Л. Д. Троцкий, как известно, знал о британских концентрационных лагерях в Южной Африке из газетных материалов, освещавших Англо-бурскую войну. Первые упоминания о концентрационных лагерях в России, как показал П. Холквист, связаны с тем вниманием, которое российские военнослужащие и российская пресса обращали на британский прецедент. К 1920 году, когда ЧК и военным комиссариатам было поручено создать концентрационные лагеря для побежденных белых офицеров и казаков на Дону, советские власти уже приступили к классовому анализу подозрительного населения и «значительно расширили использование таких лагерей» [Holquist 2002: 201; 2003: 635–636]. Подобные прямые связи, однако, представляют собой лишь крошечные частицы огромного явления. Как предполагает Клаус Мюльхан, рассматривая «темную сторону глобализации»,

глобальное распространение институтов массового интернирования показывает, как за относительно короткий промежуток времени эти институты и их основные концепции пересекали границы и присваивались другими странами, в то время как мировые правящие элиты искали мощные стратегии, чтобы положить конец оппозиции и сопротивлению их проектам расширения и консолидации.

Он продолжает:

Одновременное появление современных институтов массового заключения в Латинской Америке, Африке, России, Японии и Китае было не столько запоздалым копированием европейской модели, сколько синхронным присвоением глобально циркулирующей идеи [Mühlhahn 2009].

В то же время присвоение практик и моделей всегда включает интерпретацию, одомашнивание и, как правило, адаптацию, поскольку эти практики реализуются в другом контексте. Любая межнациональная проблематика в исследованиях ГУЛАГа касается не только прецедентов, которые повлияли на российский и советский опыт в эпоху войн и революций. Она включает также проблемы экспорта уже сформированной модели ГУЛАГа в такие страны, как Китай, Северная Корея и государства Восточной Европы, – страны, где велико было влияние советских консультантов, коммунистов, побывавших в Советском Союзе, и модели сталинского СССР в целом.

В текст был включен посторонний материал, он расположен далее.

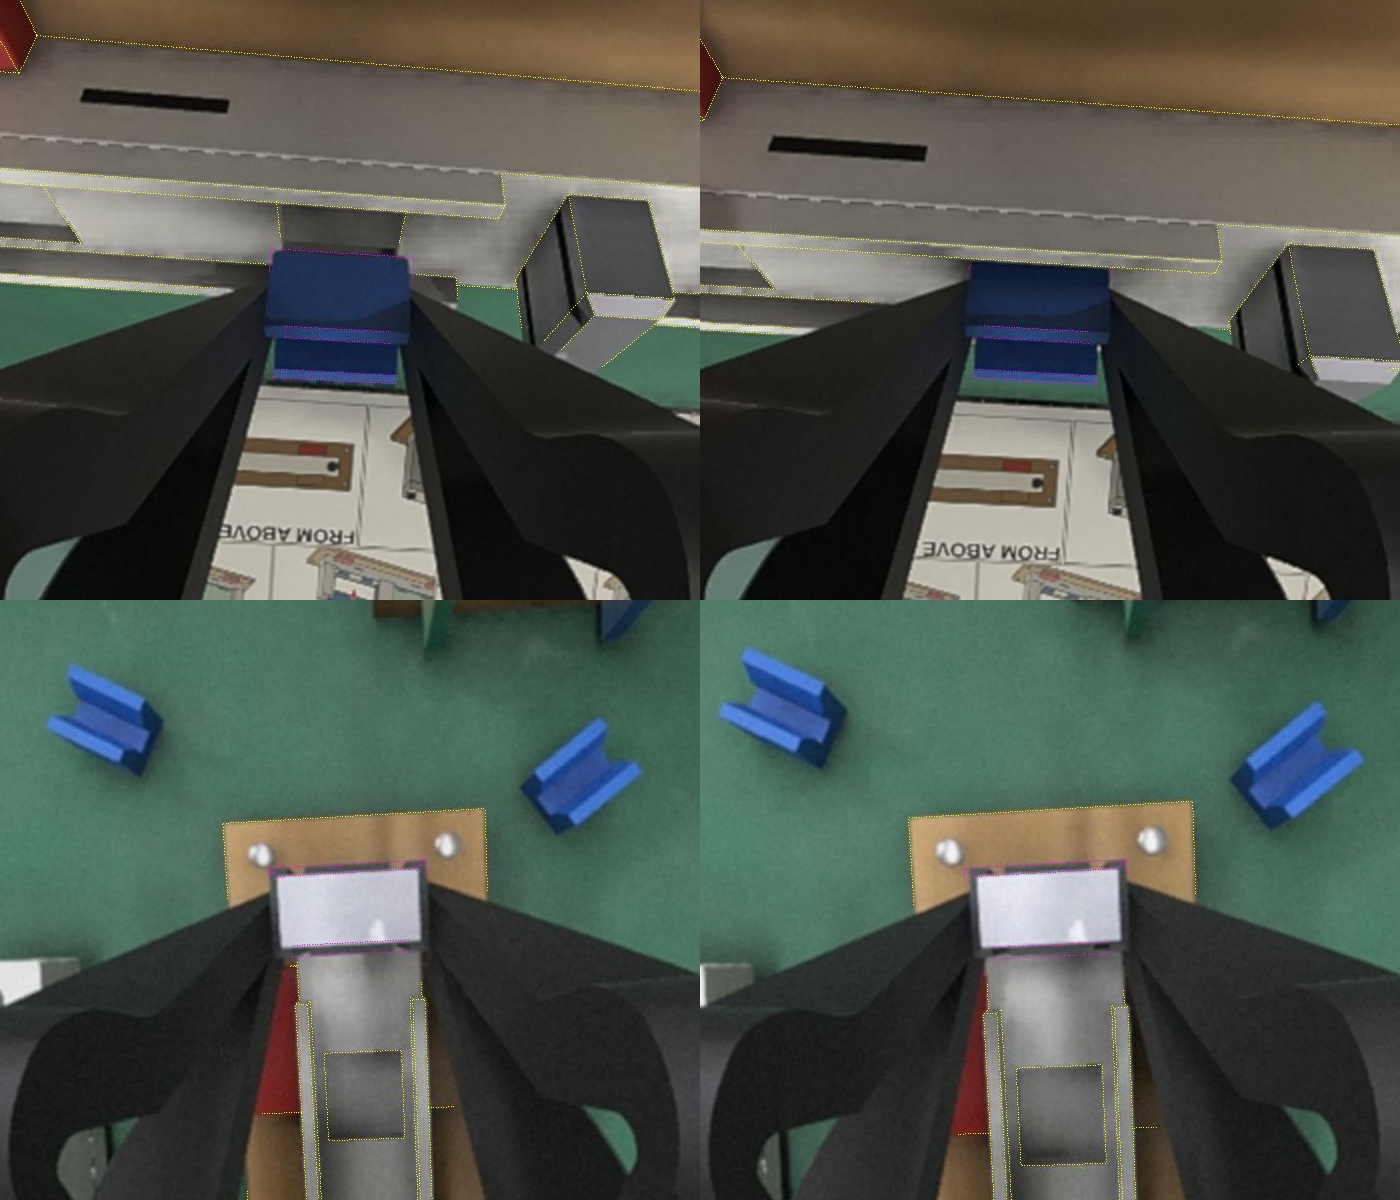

И межнациональная, и компаративная история ГУЛАГа находится пока в зачаточном состоянии. Понимая, сколько работы еще предстоит проделать, рассмотрим более подробно отдельные главы, составляющие эту книгу.


Олег Хлевнюк открывает сборник наиболее масштабным сопоставлением: в его главе представлено широкое, полное переосмысление отношений между Гулагом и советской системой как таковой, «Гулаг и не-Гулаг как единое целое». Масштаб темы таков, что Хлевнюк вынужден разделить свое исследование на четыре обозримых направления анализа: границы Гулага; каналы его взаимодействия с внешним миром; его роль в качестве модели для не-Гулага; его место в многослойном, иерархическом советском обществе. Среди основных выводов Хлевнюка можно отметить следующие: границы состояли из большой пограничной зоны полусвободной рабочей силы; каналы связи были надежными, поскольку десятки миллионов перемещались между Гулагом и не-Гулагом; Гулаг как модель породил более широкую стратегию внутренней колонизации на советской периферии, поскольку особая субкультура Гулага распространялась на окружающий мир через большие скопления бывших заключенных. Но самые далеко идущие выводы Хлевнюка связаны с последним направлением анализа, социально-политической иерархией Гулага. Автор полагает, что способы, которыми Гулаг порождал различные слои жертв, выгодоприобретателей и «прокуроров» партийного государства внутри и за пределами своих границ, повлияли не только на период с 1930-х по 1950-е годы, но и имели соответствующие долгосрочные последствия. Последствия сказались в циклах десталинизации и ресталинизации, во время которых возникали соответственные группы апологетов и критиков сталинизма. Хлевнюк предполагает, что это наследие сохранилось по сей день и напрямую влияет на консервативное возрождение путинской России.